Black powder will not "simply start spilling out". I conducted motor testing in the late 1970's with a production run of D12 motors. I subjected batches of them to temperature cycling (various ranges) and humidity cycling as well as control groups tested throughout. The motors were provided by Estes to help gather some actual data and theories on motor failure modes and the root cause(s)/mechanism.

When I got the desired 'results' (failures or unusual thrust time curves - they were all tested on the old MIT test stand with the chart recorder producing the curves), I investigated - with Estes' approval - by unrolling the casings to see what the X-rays would not reveal. There were no cracks in the propellant grain. The propellant is a solid hard cylinder - like a piece of chalk. No powder of any kind. The ejection cap could crumble as it was a softer clay and the ejection charge was large granules of black powder, but not "powder".

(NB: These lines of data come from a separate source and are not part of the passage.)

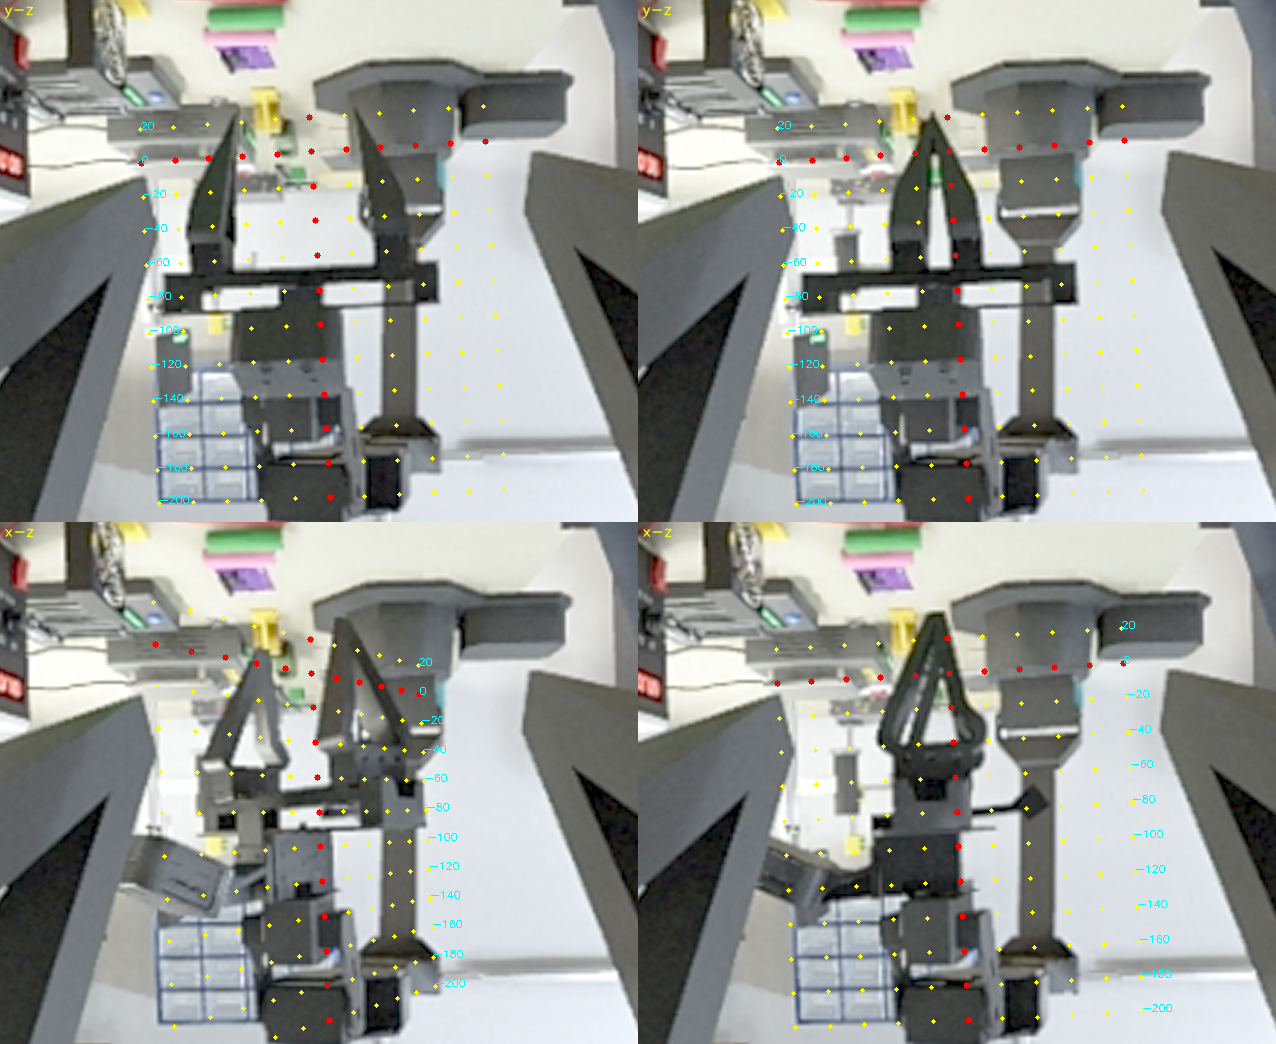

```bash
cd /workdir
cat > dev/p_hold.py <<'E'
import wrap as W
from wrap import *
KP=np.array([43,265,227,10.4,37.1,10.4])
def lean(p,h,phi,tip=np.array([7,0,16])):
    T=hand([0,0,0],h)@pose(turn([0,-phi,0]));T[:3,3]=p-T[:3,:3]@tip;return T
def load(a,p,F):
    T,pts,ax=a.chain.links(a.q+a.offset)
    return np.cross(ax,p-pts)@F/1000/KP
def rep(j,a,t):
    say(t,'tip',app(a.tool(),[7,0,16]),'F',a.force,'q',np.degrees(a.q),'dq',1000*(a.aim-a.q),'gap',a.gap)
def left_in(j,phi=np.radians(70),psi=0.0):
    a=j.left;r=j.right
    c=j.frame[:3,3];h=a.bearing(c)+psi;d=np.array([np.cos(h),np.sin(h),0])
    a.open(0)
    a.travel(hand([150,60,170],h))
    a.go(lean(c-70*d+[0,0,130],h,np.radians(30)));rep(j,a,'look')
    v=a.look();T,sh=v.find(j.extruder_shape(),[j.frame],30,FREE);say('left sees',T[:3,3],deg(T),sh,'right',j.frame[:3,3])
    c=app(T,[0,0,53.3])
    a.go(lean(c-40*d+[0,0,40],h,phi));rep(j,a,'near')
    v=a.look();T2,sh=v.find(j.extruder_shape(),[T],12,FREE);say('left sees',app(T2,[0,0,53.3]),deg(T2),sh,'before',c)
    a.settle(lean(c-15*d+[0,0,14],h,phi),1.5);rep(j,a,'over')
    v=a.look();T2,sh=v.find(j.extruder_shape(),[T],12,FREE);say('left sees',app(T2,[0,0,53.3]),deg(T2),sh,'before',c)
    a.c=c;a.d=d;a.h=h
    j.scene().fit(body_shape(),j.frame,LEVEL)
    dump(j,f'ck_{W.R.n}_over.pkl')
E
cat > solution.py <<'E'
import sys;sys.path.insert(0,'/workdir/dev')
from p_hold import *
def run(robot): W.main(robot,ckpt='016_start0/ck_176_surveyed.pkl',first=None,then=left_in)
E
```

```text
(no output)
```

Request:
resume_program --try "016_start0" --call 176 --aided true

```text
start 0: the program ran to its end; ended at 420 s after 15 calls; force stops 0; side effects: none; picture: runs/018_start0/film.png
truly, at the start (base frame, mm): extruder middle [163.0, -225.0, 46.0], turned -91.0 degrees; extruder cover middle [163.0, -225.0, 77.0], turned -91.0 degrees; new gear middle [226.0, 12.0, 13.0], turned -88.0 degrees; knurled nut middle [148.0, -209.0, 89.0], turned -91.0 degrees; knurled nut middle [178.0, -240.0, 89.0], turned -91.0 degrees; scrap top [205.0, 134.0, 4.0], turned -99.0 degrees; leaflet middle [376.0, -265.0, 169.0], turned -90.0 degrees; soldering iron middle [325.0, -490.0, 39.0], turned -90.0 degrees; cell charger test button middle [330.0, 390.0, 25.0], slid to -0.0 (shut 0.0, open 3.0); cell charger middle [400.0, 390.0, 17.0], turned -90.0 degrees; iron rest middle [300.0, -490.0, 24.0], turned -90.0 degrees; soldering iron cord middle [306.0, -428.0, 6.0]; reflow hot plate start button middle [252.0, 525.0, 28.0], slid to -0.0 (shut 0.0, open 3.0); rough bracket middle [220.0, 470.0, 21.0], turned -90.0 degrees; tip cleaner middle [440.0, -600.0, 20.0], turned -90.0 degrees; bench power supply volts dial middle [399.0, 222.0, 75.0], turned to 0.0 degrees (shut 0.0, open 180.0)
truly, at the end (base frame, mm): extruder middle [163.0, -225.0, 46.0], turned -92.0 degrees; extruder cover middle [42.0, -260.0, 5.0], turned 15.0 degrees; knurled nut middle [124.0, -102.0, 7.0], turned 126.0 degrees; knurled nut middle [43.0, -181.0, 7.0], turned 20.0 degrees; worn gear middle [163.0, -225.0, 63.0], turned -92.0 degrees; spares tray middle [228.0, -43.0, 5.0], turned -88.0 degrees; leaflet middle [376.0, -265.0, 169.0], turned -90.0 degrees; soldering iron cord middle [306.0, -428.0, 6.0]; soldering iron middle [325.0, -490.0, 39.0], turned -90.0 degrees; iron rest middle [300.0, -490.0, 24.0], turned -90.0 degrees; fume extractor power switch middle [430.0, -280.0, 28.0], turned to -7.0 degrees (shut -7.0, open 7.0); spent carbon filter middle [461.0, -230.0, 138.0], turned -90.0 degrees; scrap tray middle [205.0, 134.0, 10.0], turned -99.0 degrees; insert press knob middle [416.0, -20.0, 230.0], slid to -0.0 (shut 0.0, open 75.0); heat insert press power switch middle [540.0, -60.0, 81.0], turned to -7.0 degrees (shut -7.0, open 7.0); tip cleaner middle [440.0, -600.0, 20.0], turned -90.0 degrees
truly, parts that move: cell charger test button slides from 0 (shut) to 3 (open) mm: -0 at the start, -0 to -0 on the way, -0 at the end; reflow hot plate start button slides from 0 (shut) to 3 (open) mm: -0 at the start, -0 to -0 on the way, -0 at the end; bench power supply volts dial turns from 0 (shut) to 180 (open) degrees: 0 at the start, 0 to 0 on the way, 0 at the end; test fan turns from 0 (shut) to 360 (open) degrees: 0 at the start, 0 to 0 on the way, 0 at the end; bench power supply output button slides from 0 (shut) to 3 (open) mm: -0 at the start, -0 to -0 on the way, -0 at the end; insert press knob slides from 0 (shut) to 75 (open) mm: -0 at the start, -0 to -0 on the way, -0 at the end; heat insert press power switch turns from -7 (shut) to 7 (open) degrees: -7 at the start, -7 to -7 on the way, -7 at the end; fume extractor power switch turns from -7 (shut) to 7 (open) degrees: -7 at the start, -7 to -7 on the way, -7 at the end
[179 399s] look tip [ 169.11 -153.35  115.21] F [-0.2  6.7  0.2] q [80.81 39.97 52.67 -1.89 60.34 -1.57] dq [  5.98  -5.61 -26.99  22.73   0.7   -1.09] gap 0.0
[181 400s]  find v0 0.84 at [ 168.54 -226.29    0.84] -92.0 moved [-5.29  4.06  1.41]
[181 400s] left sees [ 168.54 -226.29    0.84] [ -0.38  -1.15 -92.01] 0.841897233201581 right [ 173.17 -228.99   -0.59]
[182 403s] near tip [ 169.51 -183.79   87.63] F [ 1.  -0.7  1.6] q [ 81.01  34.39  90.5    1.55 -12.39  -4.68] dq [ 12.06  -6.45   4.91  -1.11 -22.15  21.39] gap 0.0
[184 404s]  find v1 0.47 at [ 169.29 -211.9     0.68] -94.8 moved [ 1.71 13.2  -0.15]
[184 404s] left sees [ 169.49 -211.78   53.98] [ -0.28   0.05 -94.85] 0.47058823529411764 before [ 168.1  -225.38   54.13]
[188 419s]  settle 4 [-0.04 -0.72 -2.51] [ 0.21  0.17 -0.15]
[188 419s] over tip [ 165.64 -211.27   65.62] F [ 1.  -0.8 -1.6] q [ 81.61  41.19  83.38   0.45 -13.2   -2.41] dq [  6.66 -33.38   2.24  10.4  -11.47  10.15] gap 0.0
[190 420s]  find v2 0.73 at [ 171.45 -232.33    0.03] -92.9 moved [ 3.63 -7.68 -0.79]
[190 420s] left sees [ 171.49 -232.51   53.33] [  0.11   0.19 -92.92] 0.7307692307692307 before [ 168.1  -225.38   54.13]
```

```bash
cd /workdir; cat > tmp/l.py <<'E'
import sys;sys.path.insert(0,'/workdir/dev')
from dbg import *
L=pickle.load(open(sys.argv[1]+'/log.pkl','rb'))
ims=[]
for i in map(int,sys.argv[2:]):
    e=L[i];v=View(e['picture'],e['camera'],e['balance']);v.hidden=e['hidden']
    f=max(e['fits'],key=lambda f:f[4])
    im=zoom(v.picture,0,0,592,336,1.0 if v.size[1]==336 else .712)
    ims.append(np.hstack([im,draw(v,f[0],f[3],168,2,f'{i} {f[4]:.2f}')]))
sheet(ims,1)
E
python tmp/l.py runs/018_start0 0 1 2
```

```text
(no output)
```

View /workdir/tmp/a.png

Failure mode is usually a loss of the mechanical bond between the outside of the propellant grain and the inside of the cardboard casing. Not obvious even when unpeeling since the bond is formed by the propellant expanding withing the casing when loaded and pressed and stretching the casing. WIth temperature cycling, they both expand, but the casing does not retract to it's original tight state. If there is a microscopic gap, the flame front can propagate up the sidewall and cause an overpressure. Often, a small crack would develope around the outer edge of the nozzle/propellant interface. This would actually result in a LOWER peak thrust but if the bond was bad, the flame front could reach the sidewall faster than normal. It usually reaches the sidewall at the moment of peak thrust (max dome shape). With the tiny crack, the peak dome shape is never reached and you get a flattened peak - unless the flame spreads up the sides. Once the flame spreads up the sides, something has to fail. One or more of the following will fail: nozzle (PING off the deflector), propellant grain (roman candle out the top), casing (usually the loudest failure with accompanying roman candle propellant blow through).

Oh well. no more time to type. I've got 3 other things to do right now....
 
And 30 years after the test, they still CATO. Not to knock Estes, but there's no economical way to tell if a BP motor is good or not. I think the probability guys have the right idea, the best you can do is fire a few from each lot and hope statistically that the rest are good. If yours happens to be one of the statistical exceptions, you end up posting here....
 
just reading..lol just reading........

Not one.. (How I care for my motors)..lol

Grim
 
I look at it this way, since the late 70's this is my first cato of an Estes motor. So I was most likely due. :)
 
Just after staging

8326322917_f099c051ac_b.jpg


I have gotten in touch with them...

I contacted Estes twice. Once the day after the E9 failed, and thinking it was the holidays, once again after Jan 1. All via the web site. Zilch. But, I had a contact from the last time I had a no ejection charge issue. On a whim I sent off an email. Blam! One day later I have an answer. Customer service says there were no messages from me in December or Jan. Having spent the past 8 years dealing with writing the back end services for large web sites, I can confirm, things occasionally go wrong and data is lost. :p I can only surmise perhaps this was the case, tho 10 days apart? As Estes has always been superb it was perplexing I heard nothing back.

So now I am in contact with them and all is well. But only because of prior contact. And that would, were you out there Estes, suggest you really should ask those running the site if there are messages getting lost and to prove they are not.